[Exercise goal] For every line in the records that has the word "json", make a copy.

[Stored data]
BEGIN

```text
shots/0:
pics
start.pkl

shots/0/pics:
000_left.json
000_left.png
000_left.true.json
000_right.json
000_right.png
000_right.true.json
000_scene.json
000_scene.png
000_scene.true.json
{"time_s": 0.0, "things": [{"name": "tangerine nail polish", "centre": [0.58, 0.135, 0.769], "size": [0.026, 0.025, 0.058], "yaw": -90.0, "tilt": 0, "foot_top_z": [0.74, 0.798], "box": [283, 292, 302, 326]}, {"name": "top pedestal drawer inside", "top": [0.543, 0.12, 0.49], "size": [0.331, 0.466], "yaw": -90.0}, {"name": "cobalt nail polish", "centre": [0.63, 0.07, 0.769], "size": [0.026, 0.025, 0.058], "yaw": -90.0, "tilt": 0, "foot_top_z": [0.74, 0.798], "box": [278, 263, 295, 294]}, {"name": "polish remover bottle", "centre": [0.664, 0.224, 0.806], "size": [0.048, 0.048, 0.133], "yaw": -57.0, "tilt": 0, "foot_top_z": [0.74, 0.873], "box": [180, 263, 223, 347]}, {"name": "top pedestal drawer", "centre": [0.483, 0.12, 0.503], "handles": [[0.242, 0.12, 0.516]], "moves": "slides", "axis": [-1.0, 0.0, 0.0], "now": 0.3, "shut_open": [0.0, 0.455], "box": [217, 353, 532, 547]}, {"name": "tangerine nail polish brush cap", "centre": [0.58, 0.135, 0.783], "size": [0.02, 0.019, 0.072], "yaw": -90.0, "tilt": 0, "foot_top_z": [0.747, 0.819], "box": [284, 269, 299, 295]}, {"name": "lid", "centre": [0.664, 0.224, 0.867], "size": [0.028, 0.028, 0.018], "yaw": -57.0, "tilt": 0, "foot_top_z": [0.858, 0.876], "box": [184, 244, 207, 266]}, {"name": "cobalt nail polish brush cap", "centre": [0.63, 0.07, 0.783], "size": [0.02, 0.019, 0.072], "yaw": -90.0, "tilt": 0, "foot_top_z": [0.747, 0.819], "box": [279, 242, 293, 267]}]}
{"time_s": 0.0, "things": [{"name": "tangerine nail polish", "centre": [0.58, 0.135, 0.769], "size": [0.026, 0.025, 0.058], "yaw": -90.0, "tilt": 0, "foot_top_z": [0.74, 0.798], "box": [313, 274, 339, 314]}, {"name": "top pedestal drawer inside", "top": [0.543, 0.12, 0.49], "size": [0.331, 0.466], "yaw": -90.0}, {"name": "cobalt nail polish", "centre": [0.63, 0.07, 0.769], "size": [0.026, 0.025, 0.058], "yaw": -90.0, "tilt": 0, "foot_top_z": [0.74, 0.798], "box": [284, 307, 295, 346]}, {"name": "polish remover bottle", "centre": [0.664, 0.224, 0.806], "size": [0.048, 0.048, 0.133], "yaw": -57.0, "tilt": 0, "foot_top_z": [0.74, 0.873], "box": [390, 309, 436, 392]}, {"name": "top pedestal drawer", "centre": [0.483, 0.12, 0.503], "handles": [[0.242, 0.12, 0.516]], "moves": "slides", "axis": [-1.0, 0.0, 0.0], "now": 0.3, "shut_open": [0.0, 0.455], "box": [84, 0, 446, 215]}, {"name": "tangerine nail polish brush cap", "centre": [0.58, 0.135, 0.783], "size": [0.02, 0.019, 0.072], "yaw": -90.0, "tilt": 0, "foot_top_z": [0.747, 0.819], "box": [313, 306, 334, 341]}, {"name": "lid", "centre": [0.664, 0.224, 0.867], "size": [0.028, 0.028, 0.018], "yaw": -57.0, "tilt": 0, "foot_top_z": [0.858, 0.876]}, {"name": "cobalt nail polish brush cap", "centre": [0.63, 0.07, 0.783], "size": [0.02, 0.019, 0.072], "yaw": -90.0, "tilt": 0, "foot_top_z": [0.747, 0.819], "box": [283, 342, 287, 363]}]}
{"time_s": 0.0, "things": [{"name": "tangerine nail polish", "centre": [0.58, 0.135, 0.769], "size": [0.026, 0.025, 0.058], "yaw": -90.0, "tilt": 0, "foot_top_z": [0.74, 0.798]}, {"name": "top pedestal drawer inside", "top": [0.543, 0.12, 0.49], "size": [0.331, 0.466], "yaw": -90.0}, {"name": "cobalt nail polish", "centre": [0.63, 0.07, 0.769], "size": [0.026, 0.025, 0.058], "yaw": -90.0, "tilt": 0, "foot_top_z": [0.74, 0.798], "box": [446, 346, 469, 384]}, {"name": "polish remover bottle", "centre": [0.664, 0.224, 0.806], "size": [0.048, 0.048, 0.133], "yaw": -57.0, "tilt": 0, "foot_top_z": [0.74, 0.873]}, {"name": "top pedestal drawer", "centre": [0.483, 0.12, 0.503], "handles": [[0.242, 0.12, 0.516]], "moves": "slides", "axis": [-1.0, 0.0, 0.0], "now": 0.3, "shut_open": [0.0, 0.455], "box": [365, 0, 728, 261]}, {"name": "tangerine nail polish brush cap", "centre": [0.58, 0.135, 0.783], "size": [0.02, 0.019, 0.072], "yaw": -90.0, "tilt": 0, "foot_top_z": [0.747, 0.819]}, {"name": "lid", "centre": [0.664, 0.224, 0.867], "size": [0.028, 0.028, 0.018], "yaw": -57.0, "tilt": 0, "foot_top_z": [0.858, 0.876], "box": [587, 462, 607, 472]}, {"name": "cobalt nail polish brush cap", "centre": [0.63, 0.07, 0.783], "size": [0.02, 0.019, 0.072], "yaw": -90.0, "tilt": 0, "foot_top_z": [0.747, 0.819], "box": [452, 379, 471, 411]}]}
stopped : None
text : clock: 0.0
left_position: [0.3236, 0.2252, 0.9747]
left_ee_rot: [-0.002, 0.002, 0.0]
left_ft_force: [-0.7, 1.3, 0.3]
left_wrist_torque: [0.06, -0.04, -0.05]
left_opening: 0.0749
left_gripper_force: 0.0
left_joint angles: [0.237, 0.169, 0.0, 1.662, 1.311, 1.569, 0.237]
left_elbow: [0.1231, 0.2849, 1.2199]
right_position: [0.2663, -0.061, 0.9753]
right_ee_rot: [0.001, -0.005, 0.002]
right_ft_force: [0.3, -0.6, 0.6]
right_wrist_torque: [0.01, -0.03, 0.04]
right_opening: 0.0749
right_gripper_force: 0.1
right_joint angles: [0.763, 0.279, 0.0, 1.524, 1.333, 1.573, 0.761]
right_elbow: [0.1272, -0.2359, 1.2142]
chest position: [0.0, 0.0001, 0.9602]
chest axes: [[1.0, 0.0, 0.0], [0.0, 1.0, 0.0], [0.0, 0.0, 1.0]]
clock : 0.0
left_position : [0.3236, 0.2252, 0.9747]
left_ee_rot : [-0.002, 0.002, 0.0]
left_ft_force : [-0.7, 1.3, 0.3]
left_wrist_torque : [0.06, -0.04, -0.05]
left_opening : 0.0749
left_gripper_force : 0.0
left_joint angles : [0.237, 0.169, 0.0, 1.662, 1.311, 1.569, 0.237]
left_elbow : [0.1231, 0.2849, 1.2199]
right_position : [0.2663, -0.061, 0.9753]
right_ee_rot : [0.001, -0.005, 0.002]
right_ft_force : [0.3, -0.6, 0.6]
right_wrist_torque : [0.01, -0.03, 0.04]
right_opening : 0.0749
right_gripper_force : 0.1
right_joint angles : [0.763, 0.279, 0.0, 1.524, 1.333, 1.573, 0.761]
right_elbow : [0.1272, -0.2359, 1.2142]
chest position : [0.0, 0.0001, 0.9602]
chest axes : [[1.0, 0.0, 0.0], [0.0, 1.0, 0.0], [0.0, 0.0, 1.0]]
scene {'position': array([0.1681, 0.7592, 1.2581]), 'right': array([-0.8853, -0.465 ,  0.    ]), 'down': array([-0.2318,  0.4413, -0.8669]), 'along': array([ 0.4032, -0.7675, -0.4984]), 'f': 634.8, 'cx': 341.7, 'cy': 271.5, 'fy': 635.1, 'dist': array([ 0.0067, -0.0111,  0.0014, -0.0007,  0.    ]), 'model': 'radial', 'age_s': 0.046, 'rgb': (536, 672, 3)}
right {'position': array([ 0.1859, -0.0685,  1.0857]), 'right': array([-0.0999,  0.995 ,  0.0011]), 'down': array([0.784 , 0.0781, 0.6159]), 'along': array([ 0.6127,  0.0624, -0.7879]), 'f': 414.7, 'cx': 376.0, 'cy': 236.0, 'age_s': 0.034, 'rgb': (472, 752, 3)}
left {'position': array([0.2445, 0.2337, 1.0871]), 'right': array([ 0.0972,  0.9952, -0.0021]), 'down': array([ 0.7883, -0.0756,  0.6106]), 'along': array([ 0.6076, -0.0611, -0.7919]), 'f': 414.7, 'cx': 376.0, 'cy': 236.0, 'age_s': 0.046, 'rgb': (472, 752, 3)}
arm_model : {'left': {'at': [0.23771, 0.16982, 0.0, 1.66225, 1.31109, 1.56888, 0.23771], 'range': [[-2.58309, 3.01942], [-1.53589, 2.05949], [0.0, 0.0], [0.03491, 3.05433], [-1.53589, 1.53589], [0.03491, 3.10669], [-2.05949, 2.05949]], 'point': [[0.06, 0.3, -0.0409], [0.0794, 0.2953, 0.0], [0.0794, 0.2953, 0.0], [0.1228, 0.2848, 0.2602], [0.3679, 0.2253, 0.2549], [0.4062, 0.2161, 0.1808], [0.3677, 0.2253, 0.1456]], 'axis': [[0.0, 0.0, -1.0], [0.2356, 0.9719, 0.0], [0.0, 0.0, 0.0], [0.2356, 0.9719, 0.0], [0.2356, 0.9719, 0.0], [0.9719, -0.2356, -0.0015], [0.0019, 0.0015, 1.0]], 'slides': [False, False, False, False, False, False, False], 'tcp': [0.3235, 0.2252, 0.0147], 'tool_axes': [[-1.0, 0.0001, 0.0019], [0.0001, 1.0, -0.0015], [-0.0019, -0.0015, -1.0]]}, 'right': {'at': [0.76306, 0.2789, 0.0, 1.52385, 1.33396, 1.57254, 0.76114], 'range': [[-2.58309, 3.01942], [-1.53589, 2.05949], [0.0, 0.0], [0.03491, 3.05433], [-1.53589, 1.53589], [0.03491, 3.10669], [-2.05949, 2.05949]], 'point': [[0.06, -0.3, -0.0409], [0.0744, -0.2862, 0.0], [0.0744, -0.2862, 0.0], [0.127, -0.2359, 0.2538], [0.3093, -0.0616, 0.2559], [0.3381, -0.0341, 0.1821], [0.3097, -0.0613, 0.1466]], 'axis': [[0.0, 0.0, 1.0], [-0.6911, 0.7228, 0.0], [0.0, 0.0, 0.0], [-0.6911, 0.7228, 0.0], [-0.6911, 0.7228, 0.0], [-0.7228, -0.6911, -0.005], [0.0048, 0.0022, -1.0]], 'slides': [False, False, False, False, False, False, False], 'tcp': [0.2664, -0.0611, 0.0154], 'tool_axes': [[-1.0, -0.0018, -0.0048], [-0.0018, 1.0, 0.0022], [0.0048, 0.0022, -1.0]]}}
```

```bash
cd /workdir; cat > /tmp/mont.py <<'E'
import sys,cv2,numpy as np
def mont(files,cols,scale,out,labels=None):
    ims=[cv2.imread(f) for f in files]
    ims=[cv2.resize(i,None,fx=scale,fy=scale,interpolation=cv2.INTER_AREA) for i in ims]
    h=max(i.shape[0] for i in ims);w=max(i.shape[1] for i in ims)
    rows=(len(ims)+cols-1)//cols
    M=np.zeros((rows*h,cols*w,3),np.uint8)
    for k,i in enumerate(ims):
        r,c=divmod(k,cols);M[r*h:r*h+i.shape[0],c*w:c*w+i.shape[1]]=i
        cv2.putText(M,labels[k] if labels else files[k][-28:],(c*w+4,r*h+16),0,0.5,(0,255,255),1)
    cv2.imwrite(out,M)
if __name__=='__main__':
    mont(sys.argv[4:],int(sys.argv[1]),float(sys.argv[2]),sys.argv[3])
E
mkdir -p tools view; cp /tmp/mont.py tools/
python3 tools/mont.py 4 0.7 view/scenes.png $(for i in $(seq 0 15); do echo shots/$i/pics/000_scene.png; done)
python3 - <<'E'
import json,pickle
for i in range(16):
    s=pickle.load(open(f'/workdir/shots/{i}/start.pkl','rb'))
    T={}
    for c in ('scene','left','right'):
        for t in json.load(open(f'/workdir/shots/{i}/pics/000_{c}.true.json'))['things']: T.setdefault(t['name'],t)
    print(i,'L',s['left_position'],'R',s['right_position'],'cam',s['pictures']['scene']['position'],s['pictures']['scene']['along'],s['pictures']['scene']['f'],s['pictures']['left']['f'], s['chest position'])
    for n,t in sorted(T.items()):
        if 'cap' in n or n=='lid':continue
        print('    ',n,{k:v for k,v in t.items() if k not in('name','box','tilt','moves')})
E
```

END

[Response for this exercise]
000_left.json
000_left.true.json
000_right.json
000_right.true.json
000_scene.json
000_scene.true.json
import json,pickle
        for t in json.load(open(f'/workdir/shots/{i}/pics/000_{c}.true.json'))['things']: T.setdefault(t['name'],t)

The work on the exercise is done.